You'll notice there are no equations in this: that's because this is a question of morale, not of math. But a humble one at that! I come to learn, not to expound. But don't let that limit the form of your answer! Thank you in advance…
So, there are two aspects to the physics of electrostatics that I incidentally know confuse me right now. First off, it's the implications of these principles:
If there was an electric charge inside a conductor, it would induce motion in the charges. Therefore, we conclude that in electrostatic situations, there is no net charge inside the conductor.

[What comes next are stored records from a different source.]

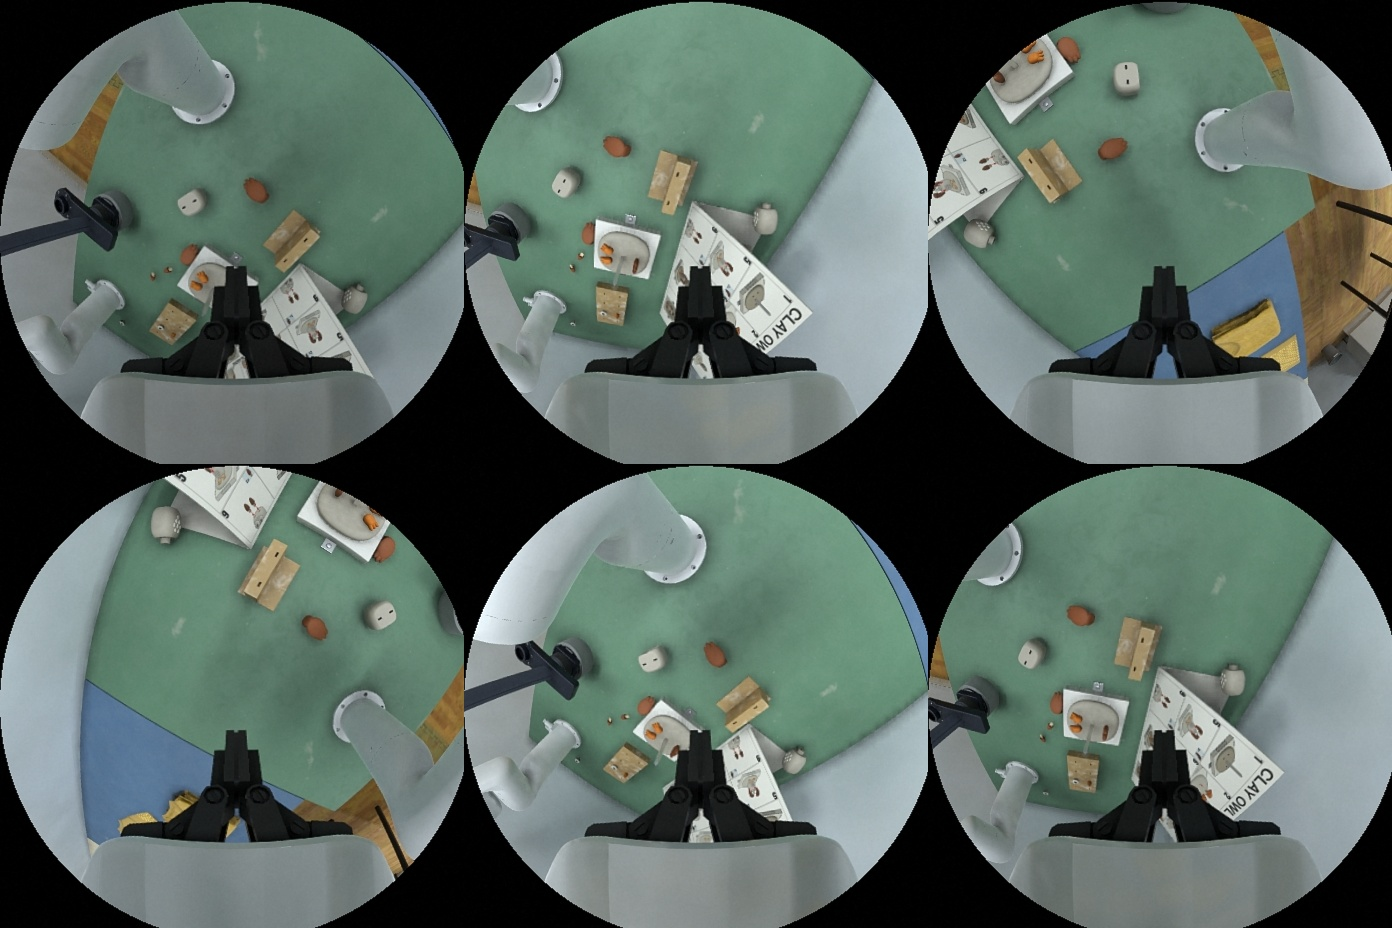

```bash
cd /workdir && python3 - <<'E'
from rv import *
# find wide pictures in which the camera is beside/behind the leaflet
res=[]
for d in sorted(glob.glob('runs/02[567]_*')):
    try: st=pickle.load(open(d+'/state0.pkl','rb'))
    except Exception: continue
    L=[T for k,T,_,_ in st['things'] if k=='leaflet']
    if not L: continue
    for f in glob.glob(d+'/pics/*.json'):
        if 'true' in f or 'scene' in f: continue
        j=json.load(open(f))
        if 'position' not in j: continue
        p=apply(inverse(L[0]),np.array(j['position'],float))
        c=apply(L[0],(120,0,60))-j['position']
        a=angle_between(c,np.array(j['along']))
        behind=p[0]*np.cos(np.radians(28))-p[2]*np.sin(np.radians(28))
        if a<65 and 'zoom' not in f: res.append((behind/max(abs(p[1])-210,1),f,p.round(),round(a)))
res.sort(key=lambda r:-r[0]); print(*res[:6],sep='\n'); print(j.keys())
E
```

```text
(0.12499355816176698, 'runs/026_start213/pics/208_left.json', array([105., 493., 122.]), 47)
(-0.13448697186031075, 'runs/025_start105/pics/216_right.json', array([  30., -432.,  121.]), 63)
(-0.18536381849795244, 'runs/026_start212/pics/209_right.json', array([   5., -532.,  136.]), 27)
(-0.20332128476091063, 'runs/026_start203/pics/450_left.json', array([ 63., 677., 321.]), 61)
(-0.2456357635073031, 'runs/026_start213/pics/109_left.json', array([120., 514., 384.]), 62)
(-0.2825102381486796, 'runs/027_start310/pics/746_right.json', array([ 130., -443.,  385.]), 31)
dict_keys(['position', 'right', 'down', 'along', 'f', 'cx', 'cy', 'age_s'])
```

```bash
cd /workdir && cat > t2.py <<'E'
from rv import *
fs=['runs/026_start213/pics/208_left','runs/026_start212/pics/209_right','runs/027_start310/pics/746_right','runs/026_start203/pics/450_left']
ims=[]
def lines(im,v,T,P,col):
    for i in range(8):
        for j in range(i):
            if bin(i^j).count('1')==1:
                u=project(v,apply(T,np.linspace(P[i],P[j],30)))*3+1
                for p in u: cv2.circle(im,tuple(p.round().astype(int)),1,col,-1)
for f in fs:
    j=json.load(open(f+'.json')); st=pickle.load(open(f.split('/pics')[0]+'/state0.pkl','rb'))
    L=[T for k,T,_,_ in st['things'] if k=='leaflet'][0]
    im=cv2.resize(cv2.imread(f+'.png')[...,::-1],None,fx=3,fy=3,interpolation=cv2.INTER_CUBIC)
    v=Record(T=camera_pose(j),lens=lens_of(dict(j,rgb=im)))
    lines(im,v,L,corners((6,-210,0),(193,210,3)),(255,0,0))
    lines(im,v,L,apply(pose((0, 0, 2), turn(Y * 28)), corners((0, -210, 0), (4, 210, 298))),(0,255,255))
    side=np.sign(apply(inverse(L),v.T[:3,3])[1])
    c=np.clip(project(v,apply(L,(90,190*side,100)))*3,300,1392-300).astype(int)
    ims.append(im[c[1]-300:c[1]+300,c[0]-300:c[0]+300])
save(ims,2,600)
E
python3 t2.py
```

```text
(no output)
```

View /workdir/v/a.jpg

Fair enough! Electrons move very easily in conductors. So I suppose this makes sense! But, that doesn't quite, in itself, give me enough information to predict the electric charge inside of a conductor can be electrostatic. Here's how I figure it:
If charge is evenly spread throughout a conductor, and out of balance, then the net excess charge (net field) inside of that conductor is going to be more "intense" (ie, ephemeral net electric field?) for charges inside rather than charges at the at the surface – they are "closer" and thus, the exact outside of the the conductor is where they will rapidly end up. (If there is no field outside the conductor, there is less "pressing" on the electrons from the outside.
Now that's fine, however: in a sufficiently huge hollow conductor, why don't they end up on the inside?
That works great for electrons! (Or, I thought it did.) However, my train of thought starts to break down for positive charges, and realistically, huge hollow conductors. If there is any stray charge outside of a certain conductor, couldn't there be some on an internal surface of a huge, hallow conductor? These would tend to cancel each other out, but in that non-ideal situation….
In the Faraday Ice Pail experiment shown in my physics book, it is a positive charge that is lowered into the pails.. ie, a lack of electrons. However, the positive charge stays on the surface as well… meaning their is a "lack" of electrons on the outside of the pail. Suddenly it's much harder to visualize my own crude "theory."
Would someone be so kind as to tell me what mechanism exactly, the electrons are propelled to such locations that they are in this situation?
I guess it seems consistent with conservation of energy (ie, moving electrons are doing doing work, whereas static charges do not? Thus again we can't have moving charges sustained in the conductor without an energy source?)
Best Answer
As you say: "If there is any stray charge outside of a certain conductor, couldn't there be some on an internal surface of a huge, hollow conductor?"
Certainly! I think your confusion arises from a misunderstanding of what "outside" means in this context. Outside does not mean "the furthest surface from the center of mass of an object." It means "the surface of an object." Likewise, the "inside" of a conductor refers to the actual matter of the conductor itself (the atoms making up the metal, that is), not to any hollow cavity in the middle of a larger conductor.
Suppose we have a spherical copper shell - that is, a sphere made of copper with a cavity in the middle. If we put a positive charge in the middle of this hollow cavity, then the inner surface of the shell will tend to become negatively charged (as the positive charge in the center will pull electrons to the inner surface) and the outer surface will become positively charged (in the absence of electrons). This is essentially the situation you have described, and it is completely accurate.
Your instinct about conservation of energy is also correct. The reason that moving charges cannot be sustained in a conductor is because no current in a conductor is indefinitely sustainable without some addition of energy. So eventually the charges in a conductor must move to some electrostatic position.
I'm not sure if this answers your question completely, because I'm not quite certain how the two aspects of your question ("what is the mechanism by which electrons are propelled" and "why do charges end up on the outside") fit together, so let me know if you need any clarification.